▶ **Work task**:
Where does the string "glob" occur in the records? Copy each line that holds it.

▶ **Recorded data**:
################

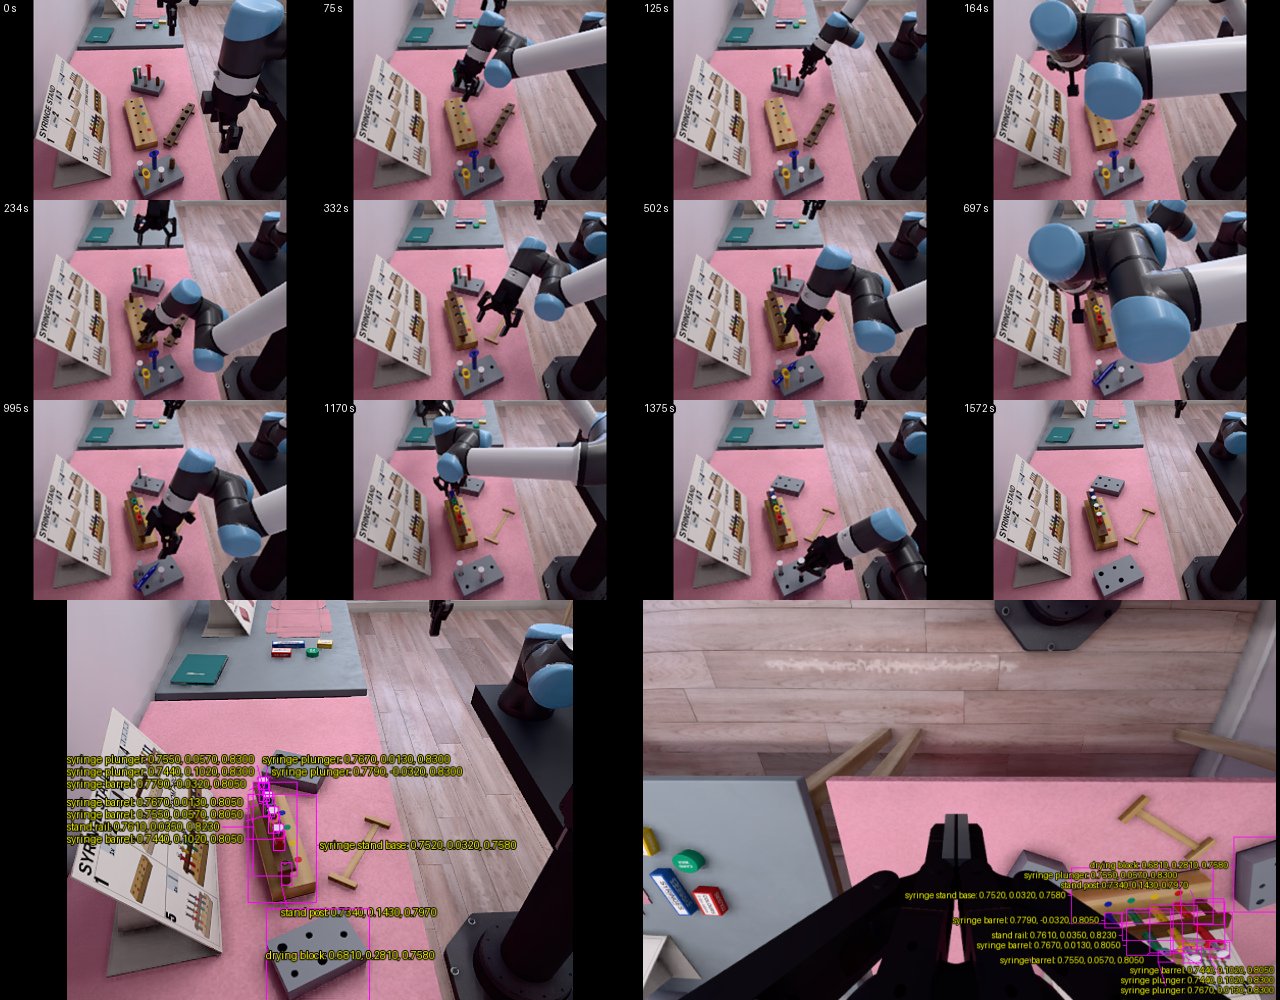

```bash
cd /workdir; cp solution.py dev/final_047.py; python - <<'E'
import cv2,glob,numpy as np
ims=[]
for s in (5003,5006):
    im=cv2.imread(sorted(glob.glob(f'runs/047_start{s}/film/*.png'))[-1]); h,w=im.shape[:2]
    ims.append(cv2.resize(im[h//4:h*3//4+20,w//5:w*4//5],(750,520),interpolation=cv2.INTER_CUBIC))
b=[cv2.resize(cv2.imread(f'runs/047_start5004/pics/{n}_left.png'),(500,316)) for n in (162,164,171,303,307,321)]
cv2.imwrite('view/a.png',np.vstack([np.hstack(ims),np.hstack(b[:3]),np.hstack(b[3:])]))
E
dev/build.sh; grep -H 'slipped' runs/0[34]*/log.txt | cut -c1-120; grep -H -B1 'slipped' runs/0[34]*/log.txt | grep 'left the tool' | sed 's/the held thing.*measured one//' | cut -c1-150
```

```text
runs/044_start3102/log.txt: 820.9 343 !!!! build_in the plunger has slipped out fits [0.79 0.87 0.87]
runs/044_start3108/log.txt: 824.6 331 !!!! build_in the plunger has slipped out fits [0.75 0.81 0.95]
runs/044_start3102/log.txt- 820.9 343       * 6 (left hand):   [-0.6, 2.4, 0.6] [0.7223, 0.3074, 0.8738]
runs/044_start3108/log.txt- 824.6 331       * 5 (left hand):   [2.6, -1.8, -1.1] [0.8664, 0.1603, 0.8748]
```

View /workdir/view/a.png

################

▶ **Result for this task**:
import cv2,glob,numpy as np
    im=cv2.imread(sorted(glob.glob(f'runs/047_start{s}/film/*.png'))[-1]); h,w=im.shape[:2]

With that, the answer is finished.